David Wenham has seduced and terrified audiences across television and film, but this month he returns to the stage in one of theatre’s greatest roles. With one eye on politics and another on history, he revels in the 'faultless' writing of Arthur Miller's The Crucible.

David Wenham does not consider himself to be a political person. Rather, he sees himself as "a person who has a great interest in politics. And not just domestic politics, but certainly international politics as well."

It may be this keen interest that in part draws Wenham to Arthur Miller's The Crucible, which the actor names as his second-favourite piece of theatre after Miller's classic Death of a Salesman. He is in town rehearsing the work for the Melbourne Theatre Company, in which he plays the pivotal role of John Proctor.

Written in 1953 at the height of McCarthyist paranoia in the US, Miller's play is set in the midst of the Salem witch-hunts of the 1690s, but is an allegory of the fevered political climate in which he wrote and in which he would be swept up.

After a group of young girls is caught dancing in the forest, one of them collapses, sparking fears of witchcraft in the god-fearing town of Salem. As accusations fly, paranoia takes hold of reason, with grave consequences for many of its citizens, including Proctor.

"It is the most spectacular piece of writing I think you will ever come across in the theatre," Wenham says. "It's a faultless piece of writing. And in terms of just the dramatic construction, it's perfection."

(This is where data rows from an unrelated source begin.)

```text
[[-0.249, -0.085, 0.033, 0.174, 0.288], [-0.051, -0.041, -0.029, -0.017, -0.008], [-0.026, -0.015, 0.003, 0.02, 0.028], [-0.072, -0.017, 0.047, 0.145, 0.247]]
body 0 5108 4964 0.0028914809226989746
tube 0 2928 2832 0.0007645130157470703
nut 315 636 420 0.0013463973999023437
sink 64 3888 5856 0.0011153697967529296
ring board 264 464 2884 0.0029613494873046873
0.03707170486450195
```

In 1956, Miller – already a prominent public figure due to the success of Death of a Salesman and his marriage to Marilyn Monroe – was called before the House of Representatives' Un-American Activities Committee for refusing to identify writers he had allegedly met at communist writers' meetings some years earlier. He was convicted of contempt of Congress in 1957, but that was overturned on appeal the following year.

Even though The Crucible had been written four years earlier, it had still been intended as a kind of corrective to the hysteria he saw around him.

Writing in The Guardian in 2000, Miller referred to that time as "like any impotence, a psychologically painful experience".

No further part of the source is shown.